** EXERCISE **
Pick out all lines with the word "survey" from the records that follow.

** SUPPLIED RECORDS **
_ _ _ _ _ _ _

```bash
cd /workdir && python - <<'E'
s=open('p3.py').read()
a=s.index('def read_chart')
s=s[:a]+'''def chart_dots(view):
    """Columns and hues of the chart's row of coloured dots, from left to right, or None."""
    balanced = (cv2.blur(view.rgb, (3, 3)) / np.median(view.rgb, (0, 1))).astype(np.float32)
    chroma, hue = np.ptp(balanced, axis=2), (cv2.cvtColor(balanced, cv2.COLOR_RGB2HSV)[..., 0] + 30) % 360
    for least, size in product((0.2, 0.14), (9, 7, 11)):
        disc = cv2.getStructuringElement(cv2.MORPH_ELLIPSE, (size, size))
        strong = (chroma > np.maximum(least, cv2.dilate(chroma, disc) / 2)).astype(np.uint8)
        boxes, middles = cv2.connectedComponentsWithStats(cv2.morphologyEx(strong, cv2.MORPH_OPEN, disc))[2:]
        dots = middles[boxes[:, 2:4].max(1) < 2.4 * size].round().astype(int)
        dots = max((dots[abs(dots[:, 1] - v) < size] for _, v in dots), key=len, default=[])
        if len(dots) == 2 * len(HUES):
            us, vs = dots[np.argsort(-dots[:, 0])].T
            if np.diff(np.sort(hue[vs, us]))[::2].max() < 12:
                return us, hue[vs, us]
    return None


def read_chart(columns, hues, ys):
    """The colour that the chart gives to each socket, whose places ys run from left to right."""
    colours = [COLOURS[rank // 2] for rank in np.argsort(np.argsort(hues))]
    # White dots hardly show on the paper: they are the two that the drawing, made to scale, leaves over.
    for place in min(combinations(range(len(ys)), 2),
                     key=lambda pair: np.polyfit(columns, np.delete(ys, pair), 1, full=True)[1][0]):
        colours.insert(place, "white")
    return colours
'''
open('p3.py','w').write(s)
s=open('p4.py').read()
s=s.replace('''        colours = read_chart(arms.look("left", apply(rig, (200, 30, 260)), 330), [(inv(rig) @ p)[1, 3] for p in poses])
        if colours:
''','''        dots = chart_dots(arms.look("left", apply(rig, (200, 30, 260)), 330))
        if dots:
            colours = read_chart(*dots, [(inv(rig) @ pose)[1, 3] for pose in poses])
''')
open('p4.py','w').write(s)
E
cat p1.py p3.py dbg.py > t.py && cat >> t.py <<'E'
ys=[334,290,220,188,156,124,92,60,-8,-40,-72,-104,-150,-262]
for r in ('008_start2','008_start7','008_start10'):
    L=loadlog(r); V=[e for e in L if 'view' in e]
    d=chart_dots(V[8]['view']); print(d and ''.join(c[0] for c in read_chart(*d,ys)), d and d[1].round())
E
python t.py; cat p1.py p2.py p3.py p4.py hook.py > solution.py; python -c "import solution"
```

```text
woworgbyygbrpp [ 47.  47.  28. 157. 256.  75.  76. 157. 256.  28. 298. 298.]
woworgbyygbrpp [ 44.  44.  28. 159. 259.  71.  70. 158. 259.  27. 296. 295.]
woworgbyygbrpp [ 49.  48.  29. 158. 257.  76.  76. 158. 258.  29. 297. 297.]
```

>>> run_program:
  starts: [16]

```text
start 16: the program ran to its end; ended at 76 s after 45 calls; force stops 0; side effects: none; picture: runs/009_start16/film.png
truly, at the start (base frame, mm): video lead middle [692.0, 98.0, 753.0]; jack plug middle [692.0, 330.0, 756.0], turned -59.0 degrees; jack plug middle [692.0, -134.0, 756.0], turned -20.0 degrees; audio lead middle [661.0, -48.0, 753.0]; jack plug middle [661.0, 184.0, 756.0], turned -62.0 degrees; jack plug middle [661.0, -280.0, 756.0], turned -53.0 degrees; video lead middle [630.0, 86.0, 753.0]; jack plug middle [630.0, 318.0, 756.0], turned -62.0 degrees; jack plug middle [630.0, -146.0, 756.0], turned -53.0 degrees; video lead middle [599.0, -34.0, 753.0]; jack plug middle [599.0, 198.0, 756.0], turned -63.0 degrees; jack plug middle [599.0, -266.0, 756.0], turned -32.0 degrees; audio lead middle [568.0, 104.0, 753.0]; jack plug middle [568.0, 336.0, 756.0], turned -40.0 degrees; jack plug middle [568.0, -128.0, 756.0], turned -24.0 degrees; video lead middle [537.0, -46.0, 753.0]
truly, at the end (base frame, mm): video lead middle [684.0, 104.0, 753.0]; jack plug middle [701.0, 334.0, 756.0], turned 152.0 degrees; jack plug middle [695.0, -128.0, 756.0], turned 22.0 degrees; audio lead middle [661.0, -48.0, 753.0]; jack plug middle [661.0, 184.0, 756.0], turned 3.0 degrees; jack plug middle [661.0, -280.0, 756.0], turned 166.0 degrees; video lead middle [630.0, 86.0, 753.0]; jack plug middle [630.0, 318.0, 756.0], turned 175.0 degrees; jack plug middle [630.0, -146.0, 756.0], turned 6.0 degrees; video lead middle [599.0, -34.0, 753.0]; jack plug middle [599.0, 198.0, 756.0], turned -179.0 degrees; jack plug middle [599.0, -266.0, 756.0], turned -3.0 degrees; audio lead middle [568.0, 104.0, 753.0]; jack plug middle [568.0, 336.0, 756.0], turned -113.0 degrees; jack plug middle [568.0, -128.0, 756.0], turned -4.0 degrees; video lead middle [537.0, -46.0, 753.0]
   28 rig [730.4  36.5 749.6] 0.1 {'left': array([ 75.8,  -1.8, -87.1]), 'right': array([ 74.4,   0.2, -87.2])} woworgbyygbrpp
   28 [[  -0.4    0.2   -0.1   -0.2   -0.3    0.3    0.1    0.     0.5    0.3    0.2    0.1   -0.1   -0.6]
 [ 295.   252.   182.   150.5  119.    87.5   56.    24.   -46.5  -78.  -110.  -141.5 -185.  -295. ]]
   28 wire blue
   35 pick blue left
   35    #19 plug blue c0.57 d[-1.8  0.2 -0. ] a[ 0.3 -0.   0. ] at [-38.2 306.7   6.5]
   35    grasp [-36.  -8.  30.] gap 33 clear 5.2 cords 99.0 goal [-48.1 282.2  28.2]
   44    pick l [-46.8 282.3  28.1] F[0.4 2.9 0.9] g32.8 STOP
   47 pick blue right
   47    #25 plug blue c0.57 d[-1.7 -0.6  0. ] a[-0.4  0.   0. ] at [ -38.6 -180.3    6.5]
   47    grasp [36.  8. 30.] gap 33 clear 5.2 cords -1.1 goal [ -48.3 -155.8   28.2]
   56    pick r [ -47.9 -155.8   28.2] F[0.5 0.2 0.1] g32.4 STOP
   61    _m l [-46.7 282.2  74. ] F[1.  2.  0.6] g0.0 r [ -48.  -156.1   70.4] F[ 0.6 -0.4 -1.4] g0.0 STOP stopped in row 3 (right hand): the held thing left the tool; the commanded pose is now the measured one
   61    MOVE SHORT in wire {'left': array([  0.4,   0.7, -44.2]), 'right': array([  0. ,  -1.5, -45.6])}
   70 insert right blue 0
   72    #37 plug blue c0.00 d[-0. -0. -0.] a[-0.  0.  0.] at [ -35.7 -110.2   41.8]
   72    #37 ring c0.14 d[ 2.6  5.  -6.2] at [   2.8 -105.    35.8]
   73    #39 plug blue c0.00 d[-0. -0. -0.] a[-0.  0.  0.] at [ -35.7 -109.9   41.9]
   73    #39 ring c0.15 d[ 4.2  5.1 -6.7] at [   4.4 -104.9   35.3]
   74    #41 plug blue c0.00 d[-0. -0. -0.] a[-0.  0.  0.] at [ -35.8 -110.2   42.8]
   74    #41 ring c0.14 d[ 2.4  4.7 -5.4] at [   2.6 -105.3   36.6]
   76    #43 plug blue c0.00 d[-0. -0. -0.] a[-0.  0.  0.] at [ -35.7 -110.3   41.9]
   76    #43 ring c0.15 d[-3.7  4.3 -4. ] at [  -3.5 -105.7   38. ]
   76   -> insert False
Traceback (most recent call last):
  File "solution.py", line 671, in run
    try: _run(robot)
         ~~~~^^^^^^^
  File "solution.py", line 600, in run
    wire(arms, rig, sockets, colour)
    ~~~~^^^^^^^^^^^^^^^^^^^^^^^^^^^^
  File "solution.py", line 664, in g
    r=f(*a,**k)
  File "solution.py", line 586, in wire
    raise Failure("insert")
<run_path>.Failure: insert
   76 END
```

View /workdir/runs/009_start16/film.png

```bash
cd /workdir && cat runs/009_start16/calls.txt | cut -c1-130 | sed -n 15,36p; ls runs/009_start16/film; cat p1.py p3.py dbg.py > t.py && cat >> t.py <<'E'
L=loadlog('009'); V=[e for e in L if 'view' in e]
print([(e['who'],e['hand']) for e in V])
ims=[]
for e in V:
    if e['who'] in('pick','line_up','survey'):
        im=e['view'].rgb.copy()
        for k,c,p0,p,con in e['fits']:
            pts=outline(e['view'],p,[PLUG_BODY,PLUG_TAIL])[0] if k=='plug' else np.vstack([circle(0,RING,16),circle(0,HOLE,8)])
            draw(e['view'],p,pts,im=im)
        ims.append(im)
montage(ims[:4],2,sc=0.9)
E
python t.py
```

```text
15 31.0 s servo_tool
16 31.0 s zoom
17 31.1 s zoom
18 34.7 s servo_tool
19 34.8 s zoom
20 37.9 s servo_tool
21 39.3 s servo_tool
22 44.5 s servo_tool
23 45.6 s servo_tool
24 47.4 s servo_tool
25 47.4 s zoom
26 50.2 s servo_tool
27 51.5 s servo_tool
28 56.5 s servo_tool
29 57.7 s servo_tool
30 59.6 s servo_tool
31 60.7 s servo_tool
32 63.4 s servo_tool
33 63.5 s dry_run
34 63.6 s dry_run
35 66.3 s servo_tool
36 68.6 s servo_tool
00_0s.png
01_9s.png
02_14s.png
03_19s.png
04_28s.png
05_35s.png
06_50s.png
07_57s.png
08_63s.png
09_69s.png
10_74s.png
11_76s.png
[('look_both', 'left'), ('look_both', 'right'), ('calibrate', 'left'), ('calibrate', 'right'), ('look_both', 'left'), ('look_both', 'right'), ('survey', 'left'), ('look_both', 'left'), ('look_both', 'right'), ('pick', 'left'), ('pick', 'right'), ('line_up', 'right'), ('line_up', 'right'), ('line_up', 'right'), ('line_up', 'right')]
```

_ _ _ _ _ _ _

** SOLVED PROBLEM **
    if e['who'] in('pick','line_up','survey'):
[('look_both', 'left'), ('look_both', 'right'), ('calibrate', 'left'), ('calibrate', 'right'), ('look_both', 'left'), ('look_both', 'right'), ('survey', 'left'), ('look_both', 'left'), ('look_both', 'right'), ('pick', 'left'), ('pick', 'right'), ('line_up', 'right'), ('line_up', 'right'), ('line_up', 'right'), ('line_up', 'right')]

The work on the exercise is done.